Romper el hielo; por Antonio Ortuño 640

Hace unos días estuve en la gélida Zacatecas, donde tuvo lugar el 4to Encuentro de Narrativa de esa ciudad (el Centro Histórico de Zacatecas es célebre por su arquitectura, sus museos y sus templos barrocos, y para visitarlo basta con ir vestido como John Snow, el guardián del Muro de Hielo del Norte en Juego de Tronos). Además de las mesas de debate y las presentaciones de libros que son características de este tipo de eventos (y hay que reconocer que el programa de éste resultó particularmente nutrido, variado y que el nivel de debate fue muy bueno), el encuentro tuvo una peculiaridad que me parece muy destacable: ofreció tres talleres para escritores (tanto formados como novatos) y para toda clase de interesados en la materia provenientes de los estados del Centro-Occidente del país, jóvenes en su mayoría. Un taller de periodismo narrativo (que impartió el regiomontano Diego Enrique Osorno), otro de novela (de la capitalina Brenda Lozano) y uno más de cuento (de un servidor, zapopano). Las respuestas a las respectivas convocatorias fueron muy buenas, tanto de locales como de foráneos, y los salones en los cuales tuvieron lugar los trabajos de los talleres se llenaron hasta la bandera.

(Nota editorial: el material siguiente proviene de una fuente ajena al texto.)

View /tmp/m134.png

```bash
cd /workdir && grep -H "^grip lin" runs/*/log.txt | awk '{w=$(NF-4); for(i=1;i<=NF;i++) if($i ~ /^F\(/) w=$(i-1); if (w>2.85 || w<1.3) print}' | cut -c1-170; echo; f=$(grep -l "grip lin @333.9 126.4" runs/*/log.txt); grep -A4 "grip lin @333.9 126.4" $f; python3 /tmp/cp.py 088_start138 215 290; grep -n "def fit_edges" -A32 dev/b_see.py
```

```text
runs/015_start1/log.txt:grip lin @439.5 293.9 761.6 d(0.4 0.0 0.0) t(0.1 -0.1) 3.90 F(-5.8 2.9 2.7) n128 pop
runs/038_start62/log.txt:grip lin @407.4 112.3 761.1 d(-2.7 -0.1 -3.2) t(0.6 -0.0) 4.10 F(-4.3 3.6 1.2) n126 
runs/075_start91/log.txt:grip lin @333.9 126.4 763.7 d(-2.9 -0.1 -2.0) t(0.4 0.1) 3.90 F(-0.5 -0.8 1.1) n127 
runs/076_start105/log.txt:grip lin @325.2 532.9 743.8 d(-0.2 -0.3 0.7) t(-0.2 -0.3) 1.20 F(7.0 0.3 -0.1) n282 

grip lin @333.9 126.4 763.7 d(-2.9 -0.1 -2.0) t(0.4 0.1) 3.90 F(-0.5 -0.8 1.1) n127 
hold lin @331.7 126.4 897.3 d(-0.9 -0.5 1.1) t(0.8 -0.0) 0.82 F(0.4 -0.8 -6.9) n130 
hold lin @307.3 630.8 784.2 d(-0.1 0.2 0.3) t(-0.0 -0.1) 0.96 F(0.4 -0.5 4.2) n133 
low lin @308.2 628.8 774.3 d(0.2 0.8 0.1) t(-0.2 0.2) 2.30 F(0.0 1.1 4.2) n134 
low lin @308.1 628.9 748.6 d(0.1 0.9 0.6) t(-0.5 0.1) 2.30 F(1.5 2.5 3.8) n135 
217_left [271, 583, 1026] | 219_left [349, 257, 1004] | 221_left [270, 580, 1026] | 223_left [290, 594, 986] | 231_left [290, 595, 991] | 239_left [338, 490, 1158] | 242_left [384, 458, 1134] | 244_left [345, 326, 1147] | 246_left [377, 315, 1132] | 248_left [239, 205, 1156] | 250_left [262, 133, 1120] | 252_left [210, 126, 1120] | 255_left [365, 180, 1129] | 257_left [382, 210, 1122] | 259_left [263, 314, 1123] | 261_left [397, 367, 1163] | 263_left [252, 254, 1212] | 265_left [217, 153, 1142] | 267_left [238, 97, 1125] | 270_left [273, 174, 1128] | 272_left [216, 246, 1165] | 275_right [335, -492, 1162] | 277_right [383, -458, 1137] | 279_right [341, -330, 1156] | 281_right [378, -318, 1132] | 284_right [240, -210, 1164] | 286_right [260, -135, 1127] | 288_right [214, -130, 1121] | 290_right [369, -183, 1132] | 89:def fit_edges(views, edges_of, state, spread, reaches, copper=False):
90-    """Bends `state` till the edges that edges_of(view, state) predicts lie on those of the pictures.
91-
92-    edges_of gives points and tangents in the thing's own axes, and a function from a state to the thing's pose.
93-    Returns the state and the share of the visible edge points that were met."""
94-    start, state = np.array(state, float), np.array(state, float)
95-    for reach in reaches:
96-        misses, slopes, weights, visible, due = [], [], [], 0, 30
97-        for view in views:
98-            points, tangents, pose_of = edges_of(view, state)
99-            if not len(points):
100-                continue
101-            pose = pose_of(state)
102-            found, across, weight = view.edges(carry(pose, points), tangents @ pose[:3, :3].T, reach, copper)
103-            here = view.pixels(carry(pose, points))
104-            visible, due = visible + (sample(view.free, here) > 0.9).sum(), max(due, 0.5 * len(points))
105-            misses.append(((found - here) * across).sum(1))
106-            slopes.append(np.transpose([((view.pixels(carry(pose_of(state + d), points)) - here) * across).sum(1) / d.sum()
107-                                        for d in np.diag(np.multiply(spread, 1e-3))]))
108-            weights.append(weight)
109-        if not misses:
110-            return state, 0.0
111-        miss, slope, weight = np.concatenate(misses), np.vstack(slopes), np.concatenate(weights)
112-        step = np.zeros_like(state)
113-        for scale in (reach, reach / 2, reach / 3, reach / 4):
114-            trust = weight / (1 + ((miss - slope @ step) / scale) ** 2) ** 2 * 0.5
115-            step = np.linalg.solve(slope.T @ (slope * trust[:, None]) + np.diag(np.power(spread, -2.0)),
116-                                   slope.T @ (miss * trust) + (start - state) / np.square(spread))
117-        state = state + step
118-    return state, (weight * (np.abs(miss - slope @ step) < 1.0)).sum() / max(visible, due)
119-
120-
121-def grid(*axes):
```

Estamos habituados a que la relación de los autores que van a un evento de este tipo (encuentro, feria, festival o como se le quiera llamar), con los asistentes sea bastante vertical. Los escritores, pues, se suben a un estrado, peroran entre ellos y luego terminan de hablar y el público les aplaude. En la de buenas, se reservan los últimos minutos de cada sesión para preguntas del respetable, intervenciones que suelen resultar cortas y tropezadas por la prisa: para nadie es sencillo que el reflector le apunte a la cara unos segundos antes de que se acabe el tiempo y el escritor y sus pares se larguen a conocer las cantinas del área. El otro espacio de convivencia entre autores y público es, de plano, un terreno apto para puros fans, es decir, acercarse a los plumíferos cuando su intervención concluye y pedirles que nos firmen un ejemplar de su libro. Cosa que está bien, pues, pero no es, de ninguna manera, equivalente a un diálogo a fondo.

Un taller, me parece, sirve para cosas muy diferentes. Por primero de cuentas, ayuda a que la charla entre el que lo imparte y quienes lo toman sea más natural y precisa que la que se puede producir en un pasillo o al final de una mesa de discusión. Por segundo, da la oportunidad de que los jóvenes o novatos reciban retroalimentación específica sobre sus ideas y trabajos de parte de alguien con experiencia, tablas y oficio y en el marco de una sesión pensada para ello.  Por último, pero no menos importante, porque le da al tallerista la posibilidad de bajar de su torre de marfil y darse una idea de cómo es el mundo real.

Por ello, me parece notable que el encuentro de Zacatecas apueste por los talleres.